Navigation

    Navigation

    Northern Lights


    I have a very vivid memory as a kid laying flat on my back in the orchard in our front yard late at night immersed in awe staring at the northern lights. I was maybe 6 or 7 years old. The display filled the entire sky from horizon to horizon with undulating draperies of gloriously colored light. It was so bright, you could easily read a book under an otherwise moonless and darkened sky.

    I know, because I ran inside, grabbed a favorite book, and quickly returned to prove it to my older brother who suggested that I give it a try.

    The shadows from the apple trees captivated my attention. They were moving! I had never seen shadows of stationary objects move like that. They were gracefully dancing to the music being orchestrated in the skies above. It was eerie. The swirls of the glowing skirts of the heavenly angels made all of creation come alive and dance with them.

    It lasted for hours and I remember falling asleep curled up with my cheek against the grass absorbed in wonder as the display faded to black with the stars and the Milky Way slowly reclaiming top billing on the night stage.

    I slept deeply, peacefully, all night on the soft, fragrant grass serenaded by the comforting lullaby of crickets, and whip-poor-wills, and the occasional percussive hoot of an owl.

    The next morning my father explained the science behind it all over breakfast. I don't remember exactly how I felt about that explanation, but I am pretty sure I felt it lacking. It couldn't just be charged particles from the sun interacting with the upper atmosphere of our planet. It was too beautiful for that … too organized … too God-like. Though trusting that my father was speaking the truth, I doubted the completeness of the explanation.

    And I was right. My father was defining the "what" and some of the "how", but he could not answer this:

    "Why does it do that, Daddy?"

    And then he smiled and said, "I don't know. Only God would know that."

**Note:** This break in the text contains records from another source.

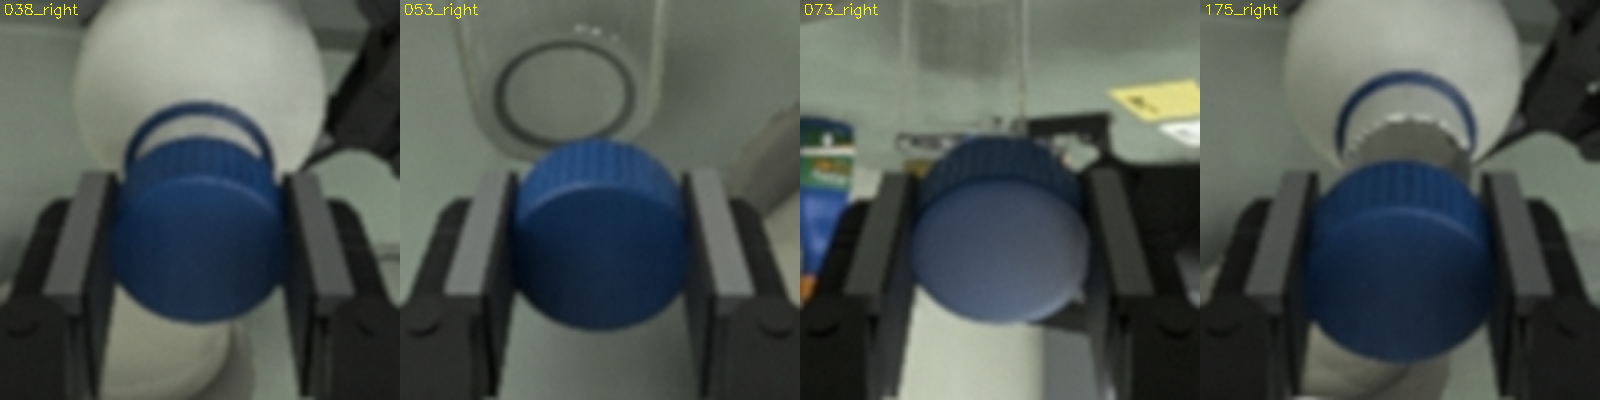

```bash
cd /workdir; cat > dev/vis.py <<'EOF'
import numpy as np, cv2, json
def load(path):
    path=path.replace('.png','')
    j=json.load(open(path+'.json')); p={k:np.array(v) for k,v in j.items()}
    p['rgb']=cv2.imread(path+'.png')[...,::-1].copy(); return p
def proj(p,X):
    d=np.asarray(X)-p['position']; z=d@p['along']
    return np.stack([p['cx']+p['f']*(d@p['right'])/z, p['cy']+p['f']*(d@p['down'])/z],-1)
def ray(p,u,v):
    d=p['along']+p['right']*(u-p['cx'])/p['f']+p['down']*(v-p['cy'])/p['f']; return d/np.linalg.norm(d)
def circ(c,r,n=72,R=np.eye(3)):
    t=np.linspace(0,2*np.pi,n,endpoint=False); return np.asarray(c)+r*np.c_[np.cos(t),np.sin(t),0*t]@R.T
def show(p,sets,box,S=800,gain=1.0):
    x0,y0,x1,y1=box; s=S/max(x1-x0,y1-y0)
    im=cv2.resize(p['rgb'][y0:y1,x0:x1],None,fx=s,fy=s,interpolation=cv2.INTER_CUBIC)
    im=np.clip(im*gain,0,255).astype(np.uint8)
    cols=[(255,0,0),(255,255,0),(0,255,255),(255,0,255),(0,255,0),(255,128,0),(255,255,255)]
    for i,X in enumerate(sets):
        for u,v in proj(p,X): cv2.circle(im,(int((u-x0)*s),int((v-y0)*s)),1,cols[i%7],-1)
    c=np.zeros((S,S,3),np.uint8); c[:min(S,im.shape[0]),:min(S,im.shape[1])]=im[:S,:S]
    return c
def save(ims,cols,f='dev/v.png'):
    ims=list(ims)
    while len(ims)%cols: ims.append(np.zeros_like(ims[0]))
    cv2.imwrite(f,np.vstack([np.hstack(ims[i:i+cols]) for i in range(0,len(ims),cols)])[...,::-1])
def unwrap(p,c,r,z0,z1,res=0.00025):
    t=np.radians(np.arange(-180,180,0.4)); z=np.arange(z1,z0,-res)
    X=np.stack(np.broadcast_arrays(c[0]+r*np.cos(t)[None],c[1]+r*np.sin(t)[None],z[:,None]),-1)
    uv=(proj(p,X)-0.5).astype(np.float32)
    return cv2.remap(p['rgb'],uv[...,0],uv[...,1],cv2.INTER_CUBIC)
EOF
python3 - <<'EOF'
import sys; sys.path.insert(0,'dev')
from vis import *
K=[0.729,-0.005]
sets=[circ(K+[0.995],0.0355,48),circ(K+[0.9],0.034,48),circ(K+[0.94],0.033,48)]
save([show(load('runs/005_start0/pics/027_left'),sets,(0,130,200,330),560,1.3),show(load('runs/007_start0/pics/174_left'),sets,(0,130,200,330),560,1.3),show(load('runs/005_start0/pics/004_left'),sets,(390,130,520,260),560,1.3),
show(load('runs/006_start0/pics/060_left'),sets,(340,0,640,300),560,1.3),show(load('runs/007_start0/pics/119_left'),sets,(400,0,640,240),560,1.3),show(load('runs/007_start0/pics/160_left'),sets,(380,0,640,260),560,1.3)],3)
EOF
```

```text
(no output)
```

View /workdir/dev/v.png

    Underneath that science lies another layer of awe that is a little harder to get to. A mystical awe. The awe that comes when, as an adult, we once again seek to see and feel our world, and our Creator, and all of Creation with the eyes and heart of an unknowing child.

    The northern lights, like God, are larger than any metaphor we try to squeeze them into. Each viewing is dramatically different. Each viewer, even though experiencing the same event, will have different ways of seeing them, of trying to describe them. We can never fully "know" the northern lights. The only way to truly experience them is through an awe-struck sense of unknowing.

    And by experiencing God veiled behind that same mist of mystery, we are encouraged to keep from trying to cast God in our image.

    But somewhere between our childhood and our adulthood, we lose our ability to be stunned to the core at the transcendent beauty of the unknown, don't we? We lose at some level our ability to know what cannot be fully known.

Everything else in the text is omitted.